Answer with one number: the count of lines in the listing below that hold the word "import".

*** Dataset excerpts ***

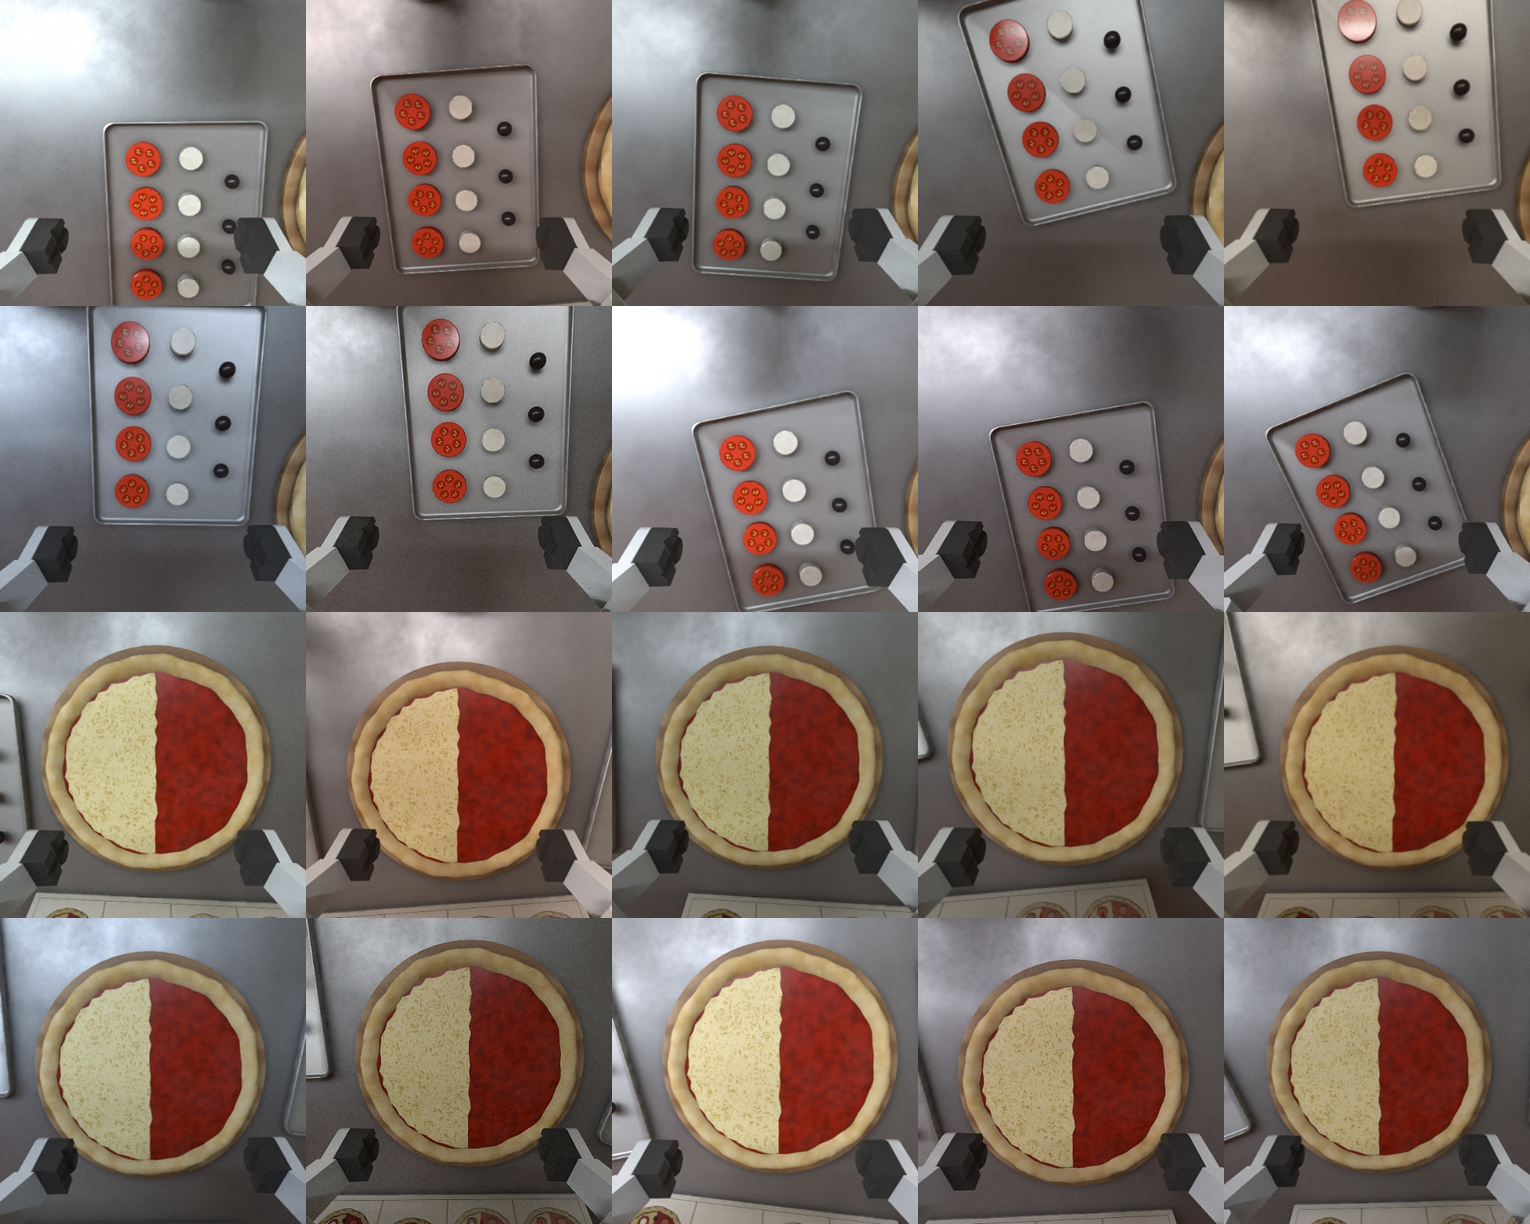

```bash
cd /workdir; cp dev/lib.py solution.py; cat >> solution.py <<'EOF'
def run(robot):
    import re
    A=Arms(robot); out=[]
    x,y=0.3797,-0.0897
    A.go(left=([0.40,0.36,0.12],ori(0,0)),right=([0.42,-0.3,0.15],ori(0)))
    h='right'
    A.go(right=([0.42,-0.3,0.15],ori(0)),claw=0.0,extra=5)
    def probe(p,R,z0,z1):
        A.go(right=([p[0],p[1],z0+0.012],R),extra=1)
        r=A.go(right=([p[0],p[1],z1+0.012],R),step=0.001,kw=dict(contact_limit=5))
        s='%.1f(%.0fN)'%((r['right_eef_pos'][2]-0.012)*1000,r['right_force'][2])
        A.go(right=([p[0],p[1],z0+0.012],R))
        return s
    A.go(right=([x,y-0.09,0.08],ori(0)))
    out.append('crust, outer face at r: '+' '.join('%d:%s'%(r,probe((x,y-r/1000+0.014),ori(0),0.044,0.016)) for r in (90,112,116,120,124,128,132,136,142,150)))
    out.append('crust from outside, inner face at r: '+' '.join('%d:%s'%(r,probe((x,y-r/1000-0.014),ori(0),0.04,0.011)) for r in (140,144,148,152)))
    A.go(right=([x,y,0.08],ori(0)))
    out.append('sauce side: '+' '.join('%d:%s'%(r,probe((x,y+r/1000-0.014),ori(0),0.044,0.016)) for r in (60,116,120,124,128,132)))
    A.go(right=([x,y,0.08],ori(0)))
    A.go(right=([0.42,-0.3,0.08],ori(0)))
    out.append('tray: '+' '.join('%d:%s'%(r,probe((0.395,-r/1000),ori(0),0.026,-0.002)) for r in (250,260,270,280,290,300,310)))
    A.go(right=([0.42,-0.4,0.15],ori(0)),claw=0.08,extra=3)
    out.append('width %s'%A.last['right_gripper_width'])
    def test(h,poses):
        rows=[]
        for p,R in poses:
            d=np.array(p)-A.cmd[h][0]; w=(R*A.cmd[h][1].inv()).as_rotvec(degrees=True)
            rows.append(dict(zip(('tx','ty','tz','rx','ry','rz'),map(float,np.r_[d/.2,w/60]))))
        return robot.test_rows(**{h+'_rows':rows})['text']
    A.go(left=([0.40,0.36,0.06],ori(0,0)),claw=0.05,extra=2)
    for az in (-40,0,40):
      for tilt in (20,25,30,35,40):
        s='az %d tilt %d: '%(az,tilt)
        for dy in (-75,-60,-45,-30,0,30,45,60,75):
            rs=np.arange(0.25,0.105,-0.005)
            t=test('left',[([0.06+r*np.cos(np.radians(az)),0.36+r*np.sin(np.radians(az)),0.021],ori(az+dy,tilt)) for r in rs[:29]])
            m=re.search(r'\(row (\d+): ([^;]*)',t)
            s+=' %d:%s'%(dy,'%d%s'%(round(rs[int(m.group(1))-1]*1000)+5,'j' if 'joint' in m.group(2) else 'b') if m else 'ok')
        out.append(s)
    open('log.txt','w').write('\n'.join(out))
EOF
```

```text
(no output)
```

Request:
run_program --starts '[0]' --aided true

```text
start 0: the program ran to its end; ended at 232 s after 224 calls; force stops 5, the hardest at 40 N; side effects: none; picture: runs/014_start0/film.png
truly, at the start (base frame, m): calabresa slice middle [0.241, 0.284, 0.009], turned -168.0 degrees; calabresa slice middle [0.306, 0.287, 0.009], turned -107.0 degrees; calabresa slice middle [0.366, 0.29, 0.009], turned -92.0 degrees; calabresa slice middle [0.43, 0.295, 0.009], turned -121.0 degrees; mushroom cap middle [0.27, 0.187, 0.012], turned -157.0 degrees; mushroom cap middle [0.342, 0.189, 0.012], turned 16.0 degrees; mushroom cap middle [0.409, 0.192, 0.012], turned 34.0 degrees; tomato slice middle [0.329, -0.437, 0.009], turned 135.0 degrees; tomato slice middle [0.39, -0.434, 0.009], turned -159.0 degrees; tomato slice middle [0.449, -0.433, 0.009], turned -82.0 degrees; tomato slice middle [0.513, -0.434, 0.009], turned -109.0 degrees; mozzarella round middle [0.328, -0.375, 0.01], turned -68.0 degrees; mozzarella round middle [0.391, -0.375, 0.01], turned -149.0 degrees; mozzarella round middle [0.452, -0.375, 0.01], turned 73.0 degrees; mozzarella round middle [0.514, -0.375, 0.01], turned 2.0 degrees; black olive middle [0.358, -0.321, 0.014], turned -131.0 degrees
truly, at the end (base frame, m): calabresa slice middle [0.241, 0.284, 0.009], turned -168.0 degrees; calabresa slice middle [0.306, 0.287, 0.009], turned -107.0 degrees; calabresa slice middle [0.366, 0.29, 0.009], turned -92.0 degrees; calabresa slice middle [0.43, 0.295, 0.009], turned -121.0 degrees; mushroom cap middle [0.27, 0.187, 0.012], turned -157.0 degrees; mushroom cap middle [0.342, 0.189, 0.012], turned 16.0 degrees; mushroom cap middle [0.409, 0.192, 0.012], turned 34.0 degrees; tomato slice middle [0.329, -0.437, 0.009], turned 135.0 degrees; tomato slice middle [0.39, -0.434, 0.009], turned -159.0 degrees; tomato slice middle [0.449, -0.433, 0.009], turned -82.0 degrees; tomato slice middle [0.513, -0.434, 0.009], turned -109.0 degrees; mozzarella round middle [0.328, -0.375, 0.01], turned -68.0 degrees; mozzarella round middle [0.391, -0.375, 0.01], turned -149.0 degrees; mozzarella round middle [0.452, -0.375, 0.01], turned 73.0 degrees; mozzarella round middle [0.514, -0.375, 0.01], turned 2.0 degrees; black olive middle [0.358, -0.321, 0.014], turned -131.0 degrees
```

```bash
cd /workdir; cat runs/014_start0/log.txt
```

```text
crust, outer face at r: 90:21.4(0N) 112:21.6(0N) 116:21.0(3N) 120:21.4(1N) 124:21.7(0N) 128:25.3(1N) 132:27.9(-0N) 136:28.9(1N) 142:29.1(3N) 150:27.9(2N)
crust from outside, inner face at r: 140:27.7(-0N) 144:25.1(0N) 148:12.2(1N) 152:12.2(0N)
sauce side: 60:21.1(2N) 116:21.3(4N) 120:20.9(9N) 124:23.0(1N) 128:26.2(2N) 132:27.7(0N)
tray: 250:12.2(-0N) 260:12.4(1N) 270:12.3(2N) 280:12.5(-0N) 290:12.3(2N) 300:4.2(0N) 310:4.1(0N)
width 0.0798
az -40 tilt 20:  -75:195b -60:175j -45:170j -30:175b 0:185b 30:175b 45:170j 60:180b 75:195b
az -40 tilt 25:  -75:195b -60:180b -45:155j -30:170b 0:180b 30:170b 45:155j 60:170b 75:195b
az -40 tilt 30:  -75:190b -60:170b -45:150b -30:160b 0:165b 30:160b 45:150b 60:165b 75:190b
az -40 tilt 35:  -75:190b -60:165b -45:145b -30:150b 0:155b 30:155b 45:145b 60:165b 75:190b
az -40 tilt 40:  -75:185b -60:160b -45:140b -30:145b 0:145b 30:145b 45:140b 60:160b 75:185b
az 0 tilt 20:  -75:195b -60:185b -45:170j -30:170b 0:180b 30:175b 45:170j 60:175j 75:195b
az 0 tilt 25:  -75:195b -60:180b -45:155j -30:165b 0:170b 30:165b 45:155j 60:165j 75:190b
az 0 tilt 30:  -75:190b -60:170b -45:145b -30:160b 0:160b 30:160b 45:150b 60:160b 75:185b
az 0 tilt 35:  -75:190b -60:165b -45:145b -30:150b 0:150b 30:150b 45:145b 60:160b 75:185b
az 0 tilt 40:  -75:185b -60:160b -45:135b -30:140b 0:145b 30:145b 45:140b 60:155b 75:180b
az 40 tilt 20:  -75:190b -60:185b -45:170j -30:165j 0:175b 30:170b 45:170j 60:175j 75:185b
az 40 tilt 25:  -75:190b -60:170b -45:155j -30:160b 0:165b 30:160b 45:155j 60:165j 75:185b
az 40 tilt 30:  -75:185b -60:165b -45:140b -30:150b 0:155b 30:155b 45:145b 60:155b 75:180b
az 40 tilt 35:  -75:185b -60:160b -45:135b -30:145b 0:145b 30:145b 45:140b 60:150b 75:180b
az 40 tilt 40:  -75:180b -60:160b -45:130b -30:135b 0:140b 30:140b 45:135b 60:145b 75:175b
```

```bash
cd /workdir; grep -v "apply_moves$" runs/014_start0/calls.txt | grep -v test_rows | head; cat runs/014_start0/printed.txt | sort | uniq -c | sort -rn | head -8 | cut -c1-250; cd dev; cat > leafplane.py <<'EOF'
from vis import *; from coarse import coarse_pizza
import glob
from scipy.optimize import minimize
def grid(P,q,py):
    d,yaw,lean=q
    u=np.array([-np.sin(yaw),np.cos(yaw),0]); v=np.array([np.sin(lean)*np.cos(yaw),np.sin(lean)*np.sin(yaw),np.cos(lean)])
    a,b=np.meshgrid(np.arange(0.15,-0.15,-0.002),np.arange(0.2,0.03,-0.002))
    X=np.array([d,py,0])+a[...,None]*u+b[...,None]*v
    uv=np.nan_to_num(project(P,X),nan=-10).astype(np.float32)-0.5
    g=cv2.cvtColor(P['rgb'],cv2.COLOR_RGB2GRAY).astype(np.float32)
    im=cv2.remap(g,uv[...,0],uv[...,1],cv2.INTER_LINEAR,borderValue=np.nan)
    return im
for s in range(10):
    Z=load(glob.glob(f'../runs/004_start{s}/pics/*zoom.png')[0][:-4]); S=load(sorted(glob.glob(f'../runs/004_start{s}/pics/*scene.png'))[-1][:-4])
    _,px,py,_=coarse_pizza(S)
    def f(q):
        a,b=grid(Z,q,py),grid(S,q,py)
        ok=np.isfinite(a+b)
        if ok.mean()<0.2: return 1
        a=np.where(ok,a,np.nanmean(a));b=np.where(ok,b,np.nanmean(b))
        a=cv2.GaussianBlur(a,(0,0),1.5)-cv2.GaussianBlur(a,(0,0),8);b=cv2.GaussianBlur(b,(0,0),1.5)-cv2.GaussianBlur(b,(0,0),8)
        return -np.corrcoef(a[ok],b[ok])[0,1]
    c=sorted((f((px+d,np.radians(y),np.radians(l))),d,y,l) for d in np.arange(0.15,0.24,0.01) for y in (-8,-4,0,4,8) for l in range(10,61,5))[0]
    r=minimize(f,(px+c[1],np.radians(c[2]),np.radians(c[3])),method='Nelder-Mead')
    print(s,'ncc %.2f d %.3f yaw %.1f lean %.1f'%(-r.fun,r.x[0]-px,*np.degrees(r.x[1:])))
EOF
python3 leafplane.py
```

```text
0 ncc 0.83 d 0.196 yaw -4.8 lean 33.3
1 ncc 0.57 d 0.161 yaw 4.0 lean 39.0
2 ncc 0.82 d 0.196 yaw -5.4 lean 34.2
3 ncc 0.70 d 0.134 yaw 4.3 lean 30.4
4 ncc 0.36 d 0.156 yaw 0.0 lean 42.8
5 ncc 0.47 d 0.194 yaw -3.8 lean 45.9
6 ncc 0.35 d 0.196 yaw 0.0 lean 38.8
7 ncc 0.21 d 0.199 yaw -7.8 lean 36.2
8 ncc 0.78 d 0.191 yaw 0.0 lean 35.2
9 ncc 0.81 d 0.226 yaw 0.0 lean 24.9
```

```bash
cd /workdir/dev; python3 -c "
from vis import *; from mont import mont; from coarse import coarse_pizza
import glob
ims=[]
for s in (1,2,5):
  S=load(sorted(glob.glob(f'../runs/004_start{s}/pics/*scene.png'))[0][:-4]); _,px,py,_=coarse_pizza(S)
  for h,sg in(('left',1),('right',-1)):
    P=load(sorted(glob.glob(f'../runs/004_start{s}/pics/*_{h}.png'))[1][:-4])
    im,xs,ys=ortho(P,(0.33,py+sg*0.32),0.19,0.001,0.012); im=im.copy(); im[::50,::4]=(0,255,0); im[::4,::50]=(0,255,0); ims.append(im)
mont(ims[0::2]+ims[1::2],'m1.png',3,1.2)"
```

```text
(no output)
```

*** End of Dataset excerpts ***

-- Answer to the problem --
6